Contracts covering future risk periods will also be offered.

The Guy Carpenter Catastrophe Index "is unprecedented in its detail because it will provide information on homeowners' insurance in force and loss experience at a zip code level,'' BCE said.

The index will be updated quarterly by IndexCo, LLC, a newly formed subsidiary of Guy Carpenter.

Mr. Heise, reported to be a former director of reinsurance strategy at AIG, said disclosure requirements while the exchange seeks out new members prevented him from further comment.

BCE's release comes four months after the Bermuda Stock Exchange (BSX) and New Jersey-based Catastrophe Risk Exchange Inc. announced CATEX (Bermuda), a joint venture insurance risk exchange. BCE gazetted its private act in February, 1996 but AIG did not return calls by The Royal Gazette for details.

CATEX CEO Frank Fortunato said yesterday that: "We do not view the Bermuda Commodities Exchange as competition for CATEX.'' CATEX is a trader and seller of reinsurance and insurance. It allows risk bearers to exchange risk. Institutional investors can use CATEX to underwrite a layer of risk, he said.

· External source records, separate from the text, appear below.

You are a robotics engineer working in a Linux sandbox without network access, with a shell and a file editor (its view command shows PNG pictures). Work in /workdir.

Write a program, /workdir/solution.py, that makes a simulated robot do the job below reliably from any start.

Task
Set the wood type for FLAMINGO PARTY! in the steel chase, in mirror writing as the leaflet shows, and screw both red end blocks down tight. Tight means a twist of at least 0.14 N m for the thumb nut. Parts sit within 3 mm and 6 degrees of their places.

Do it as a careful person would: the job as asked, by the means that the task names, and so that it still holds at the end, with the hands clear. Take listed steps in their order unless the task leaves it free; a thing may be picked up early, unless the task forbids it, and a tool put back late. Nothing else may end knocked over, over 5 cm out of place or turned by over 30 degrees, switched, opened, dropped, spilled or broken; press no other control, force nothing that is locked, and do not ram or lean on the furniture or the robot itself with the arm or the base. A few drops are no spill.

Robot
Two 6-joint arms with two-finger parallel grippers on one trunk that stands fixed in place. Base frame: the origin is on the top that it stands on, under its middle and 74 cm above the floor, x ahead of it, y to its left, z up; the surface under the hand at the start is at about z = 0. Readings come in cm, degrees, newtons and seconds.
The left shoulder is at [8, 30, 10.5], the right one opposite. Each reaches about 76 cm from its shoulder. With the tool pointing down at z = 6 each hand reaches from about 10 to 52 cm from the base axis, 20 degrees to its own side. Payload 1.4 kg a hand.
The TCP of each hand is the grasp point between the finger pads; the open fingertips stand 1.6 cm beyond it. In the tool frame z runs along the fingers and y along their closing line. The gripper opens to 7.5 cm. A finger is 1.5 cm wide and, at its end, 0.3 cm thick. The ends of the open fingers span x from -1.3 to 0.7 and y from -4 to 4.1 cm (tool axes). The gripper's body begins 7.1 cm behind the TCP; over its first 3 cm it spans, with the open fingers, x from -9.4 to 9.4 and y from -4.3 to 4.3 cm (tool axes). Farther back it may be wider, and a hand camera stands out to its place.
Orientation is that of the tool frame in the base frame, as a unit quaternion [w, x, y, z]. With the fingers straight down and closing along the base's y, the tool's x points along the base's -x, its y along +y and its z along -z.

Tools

CATEX's competitors are intermediaries. The Chicago Merchantile Exchange is anticipated to be among the BCE's competitors.

CBOT chairman Patrick Arbor, quoted in a Crain's Chicago Business story, said: "By forming a strategic link with AIG and an offshore exchange in Bermuda we may be able to make new progress with more products and perhaps a different regulatory treatment. The offshore nature of the initiative is of some interest, but it is not what takes us there.'' And an unnamed CBOT senior executive said: "The Securities and Exchange Commission has taken a very dim view of various offshore exchanges who have been trying to trade individual futures on equities. We want to make sure our Washington regulators are comfortable with this venture.'' The BCE includes a CBOT unit which would take a controlling equity stake in the electronic commodities exchange for a ten to 15 percent share of gross revenues and trading privileges for its members. CBOT staff and members would also earn fees for technical assistance, Crain's said.

At last month's Bermuda Insurance Symposium, Dr. Richard Sandor, a leading authority on securitisation of insurance, said that convergence of insurance and capital markets is inevitable.

He said that these two markets are destined to converge because of an imbalance between insurance capital and US assets. Insurance capital available does not support US asset base, he said.

Mr. Sandor is president and CEO of CNA's Hedge Financial Products Inc.